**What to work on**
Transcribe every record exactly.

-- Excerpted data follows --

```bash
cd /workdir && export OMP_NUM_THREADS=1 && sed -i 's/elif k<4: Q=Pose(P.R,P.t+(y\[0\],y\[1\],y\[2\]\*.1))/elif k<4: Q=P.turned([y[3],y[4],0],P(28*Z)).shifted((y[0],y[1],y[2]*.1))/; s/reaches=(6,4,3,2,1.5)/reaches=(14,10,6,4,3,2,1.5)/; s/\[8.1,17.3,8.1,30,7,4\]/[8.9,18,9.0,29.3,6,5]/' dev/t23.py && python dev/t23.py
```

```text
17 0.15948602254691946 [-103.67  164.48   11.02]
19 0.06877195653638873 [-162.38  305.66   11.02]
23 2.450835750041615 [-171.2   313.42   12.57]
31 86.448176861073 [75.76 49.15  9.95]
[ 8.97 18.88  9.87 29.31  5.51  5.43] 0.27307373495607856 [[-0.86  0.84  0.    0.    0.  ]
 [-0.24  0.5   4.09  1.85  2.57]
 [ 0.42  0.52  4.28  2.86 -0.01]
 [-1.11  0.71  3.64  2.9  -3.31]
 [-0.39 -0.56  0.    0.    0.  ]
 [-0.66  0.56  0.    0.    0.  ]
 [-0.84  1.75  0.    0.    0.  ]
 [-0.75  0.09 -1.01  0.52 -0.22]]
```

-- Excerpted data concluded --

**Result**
```bash
cd /workdir && export OMP_NUM_THREADS=1 && sed -i 's/elif k<4: Q=Pose(P.R,P.t+(y\[0\],y\[1\],y\[2\]\*.1))/elif k<4: Q=P.turned([y[3],y[4],0],P(28*Z)).shifted((y[0],y[1],y[2]*.1))/; s/reaches=(6,4,3,2,1.5)/reaches=(14,10,6,4,3,2,1.5)/; s/\[8.1,17.3,8.1,30,7,4\]/[8.9,18,9.0,29.3,6,5]/' dev/t23.py && python dev/t23.py
```

```text
17 0.15948602254691946 [-103.67  164.48   11.02]
19 0.06877195653638873 [-162.38  305.66   11.02]
23 2.450835750041615 [-171.2   313.42   12.57]
31 86.448176861073 [75.76 49.15  9.95]
[ 8.97 18.88  9.87 29.31  5.51  5.43] 0.27307373495607856 [[-0.86  0.84  0.    0.    0.  ]
 [-0.24  0.5   4.09  1.85  2.57]
 [ 0.42  0.52  4.28  2.86 -0.01]
 [-1.11  0.71  3.64  2.9  -3.31]
 [-0.39 -0.56  0.    0.    0.  ]
 [-0.66  0.56  0.    0.    0.  ]
 [-0.84  1.75  0.    0.    0.  ]
 [-0.75  0.09 -1.01  0.52 -0.22]]
```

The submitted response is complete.